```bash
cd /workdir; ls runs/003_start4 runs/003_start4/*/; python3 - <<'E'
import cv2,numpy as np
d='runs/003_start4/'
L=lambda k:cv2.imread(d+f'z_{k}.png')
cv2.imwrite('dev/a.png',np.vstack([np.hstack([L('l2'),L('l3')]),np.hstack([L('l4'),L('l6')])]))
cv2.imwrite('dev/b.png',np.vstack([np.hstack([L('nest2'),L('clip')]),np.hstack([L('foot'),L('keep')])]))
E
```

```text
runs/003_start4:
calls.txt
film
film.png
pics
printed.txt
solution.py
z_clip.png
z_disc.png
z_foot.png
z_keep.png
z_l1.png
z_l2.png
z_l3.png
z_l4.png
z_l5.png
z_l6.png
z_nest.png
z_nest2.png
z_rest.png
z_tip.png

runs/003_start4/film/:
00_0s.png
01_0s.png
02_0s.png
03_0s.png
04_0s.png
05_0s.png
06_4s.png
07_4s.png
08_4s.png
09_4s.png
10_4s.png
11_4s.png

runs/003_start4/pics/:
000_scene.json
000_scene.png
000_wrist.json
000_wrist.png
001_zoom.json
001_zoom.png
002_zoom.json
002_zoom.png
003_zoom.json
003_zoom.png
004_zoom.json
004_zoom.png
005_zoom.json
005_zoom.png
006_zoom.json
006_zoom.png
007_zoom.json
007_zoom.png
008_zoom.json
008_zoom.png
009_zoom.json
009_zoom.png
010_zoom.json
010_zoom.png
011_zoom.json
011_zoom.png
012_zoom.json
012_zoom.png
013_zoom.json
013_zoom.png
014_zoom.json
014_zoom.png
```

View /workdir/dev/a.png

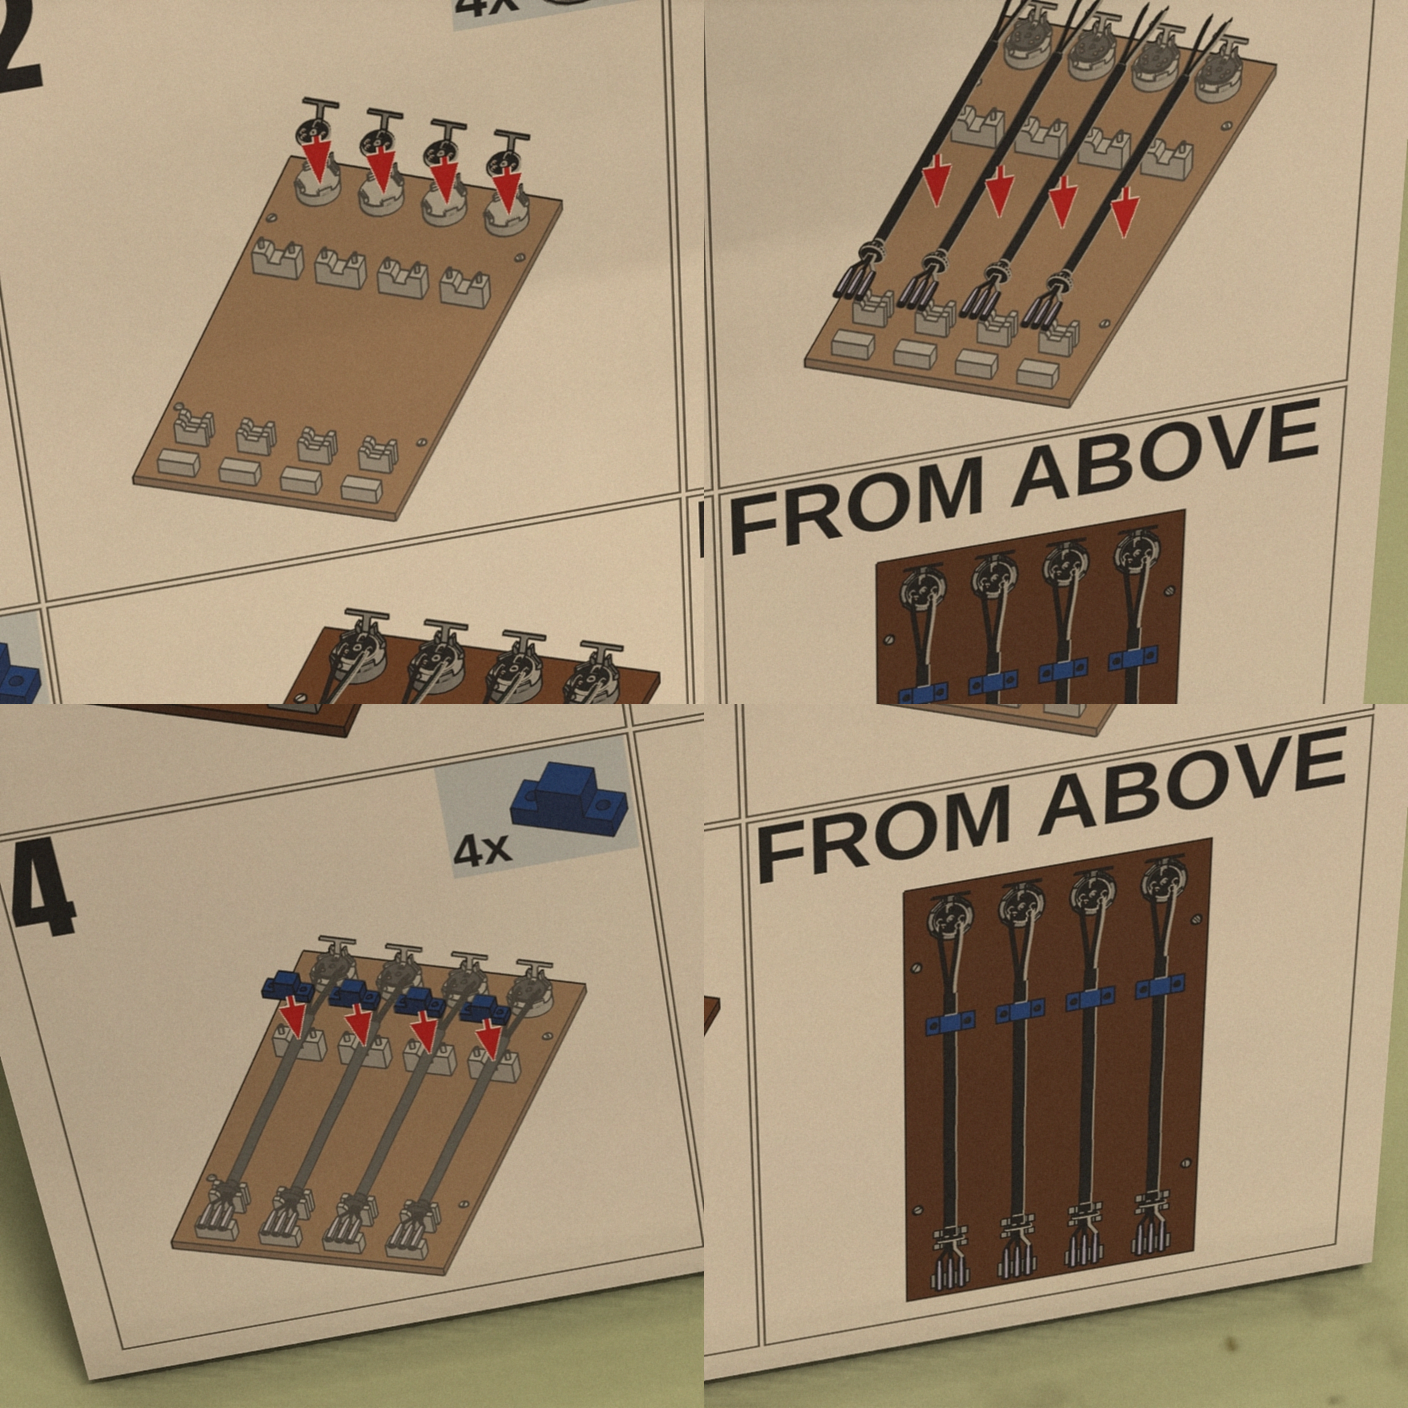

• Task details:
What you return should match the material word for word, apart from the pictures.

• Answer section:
```bash
cd /workdir; ls runs/003_start4 runs/003_start4/*/; python3 - <<'E'
import cv2,numpy as np
d='runs/003_start4/'
L=lambda k:cv2.imread(d+f'z_{k}.png')
cv2.imwrite('dev/a.png',np.vstack([np.hstack([L('l2'),L('l3')]),np.hstack([L('l4'),L('l6')])]))
cv2.imwrite('dev/b.png',np.vstack([np.hstack([L('nest2'),L('clip')]),np.hstack([L('foot'),L('keep')])]))
E
```

```text
runs/003_start4:
calls.txt
film
film.png
pics
printed.txt
solution.py
z_clip.png
z_disc.png
z_foot.png
z_keep.png
z_l1.png
z_l2.png
z_l3.png
z_l4.png
z_l5.png
z_l6.png
z_nest.png
z_nest2.png
z_rest.png
z_tip.png

runs/003_start4/film/:
00_0s.png
01_0s.png
02_0s.png
03_0s.png
04_0s.png
05_0s.png
06_4s.png
07_4s.png
08_4s.png
09_4s.png
10_4s.png
11_4s.png

runs/003_start4/pics/:
000_scene.json
000_scene.png
000_wrist.json
000_wrist.png
001_zoom.json
001_zoom.png
002_zoom.json
002_zoom.png
003_zoom.json
003_zoom.png
004_zoom.json
004_zoom.png
005_zoom.json
005_zoom.png
006_zoom.json
006_zoom.png
007_zoom.json
007_zoom.png
008_zoom.json
008_zoom.png
009_zoom.json
009_zoom.png
010_zoom.json
010_zoom.png
011_zoom.json
011_zoom.png
012_zoom.json
012_zoom.png
013_zoom.json
013_zoom.png
014_zoom.json
014_zoom.png
```

View /workdir/dev/a.png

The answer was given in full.